Beth Ward makes return to local TV news

Sept. 9, 2016 | G. Michael Dobbs
news@thereminder.com

Western Mass News reporter and anchor Beth Ward
Reminder Publications submitted photo

SPRINGFIELD – Although there have been some changes to television news, Beth Ward is back on familiar ground.

The East Longmeadow resident once again is at the anchor desk on WGGB – Western Mass News – and is clearly enjoying the return to full-time broadcasting.

It’s not that she was ever completely away from television. With a young family at home, she left WGGB in 2005 to start her own public relations company and started as the host of “As School Match Wits” when the long-running show was picked up by WGBY.

She said she is still hosting the show and explained that as many as seven contests between high school scholars would be taped over a weekend.

“It is grueling, but fun,” she told Reminder Publications.

Ward, who is a graduate of Western New England University, came to Springfield after stints in Washington D.C. and Hartford, CT. In Washington, D.C., she reported for local stations, as well as CNN and Fox News. A time at WWLP, after she and her family moved back to the area, was followed by a decade at WGGB.

While the pace of her new job might be fast, Ward is enjoying her return.

“It is nonstop from the time you walk in until you walk off the set,” she said.

Currently, she is anchoring two and a half hours of the station’s evening newscast.

She said Western Mass news anchor Dave Madsen, a colleague from her previous time on air, has been “awesome.”

Ward added, “Dave and I have been friends forever.”

She explained that while returning to television news “wasn’t on my radar,” when the opportunity became available, she “couldn’t say no.”

Ward acknowledged the Springfield media market is “a great proving ground for talented young journalists” and she had nothing but praise for her colleagues at the station. She said they are “really smart and really hardworking.”

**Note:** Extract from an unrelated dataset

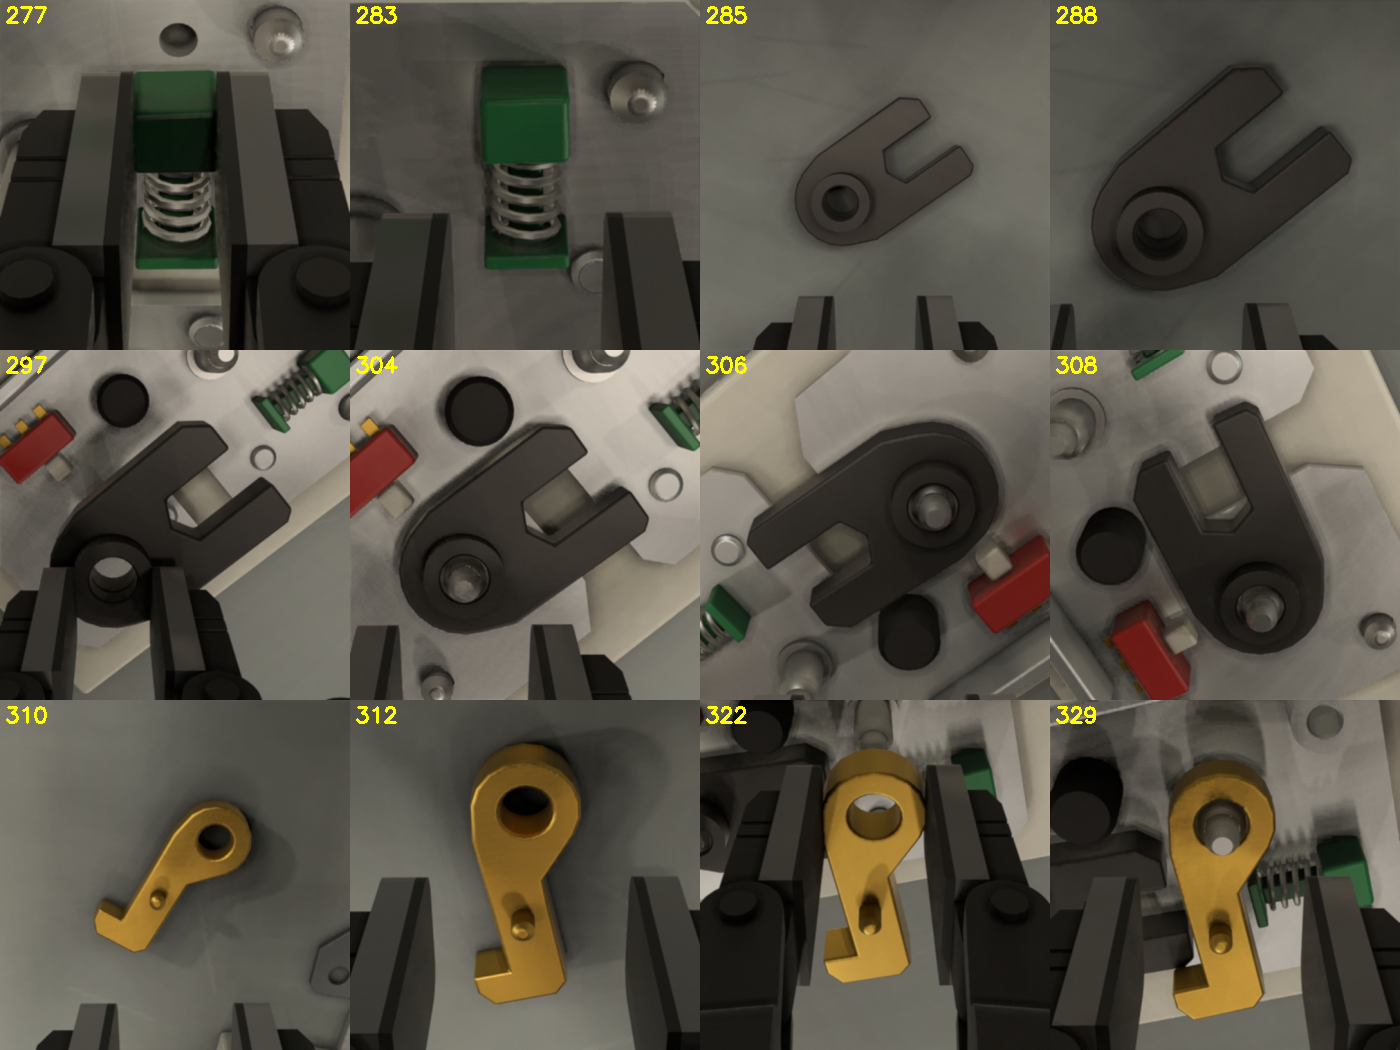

Ward’s presence on the newscasts shatters a staffing format common to many television stations of pairing an older male anchor with a younger female one. In her discussions with the station she said, “Age was not brought up at all. They seemed genuinely happy to have someone who has been in the area, who knows the area – a veteran who is seasoned and not going anywhere.”

One of Ward’s children is in college while the other is at East Longmeadow High School. The opportunity to join Western Mass News came at a good time for both her and the station, she said.

“It’s been a really good fit,” she added.

What she also enjoys about her new assignment is getting into the field reporting as well as her anchor duties.

She had left television news because of the hours she worked – from noon to midnight. “The kids never saw me,” Ward said. She added the culture at the station is very different now.

“It’s so very family friendly,” she said.

Perhaps the only challenge is the addition of social media to the job. Although Ward said she prides herself on her knowledge of social media, she readily admitted her colleagues “have been helping me out.”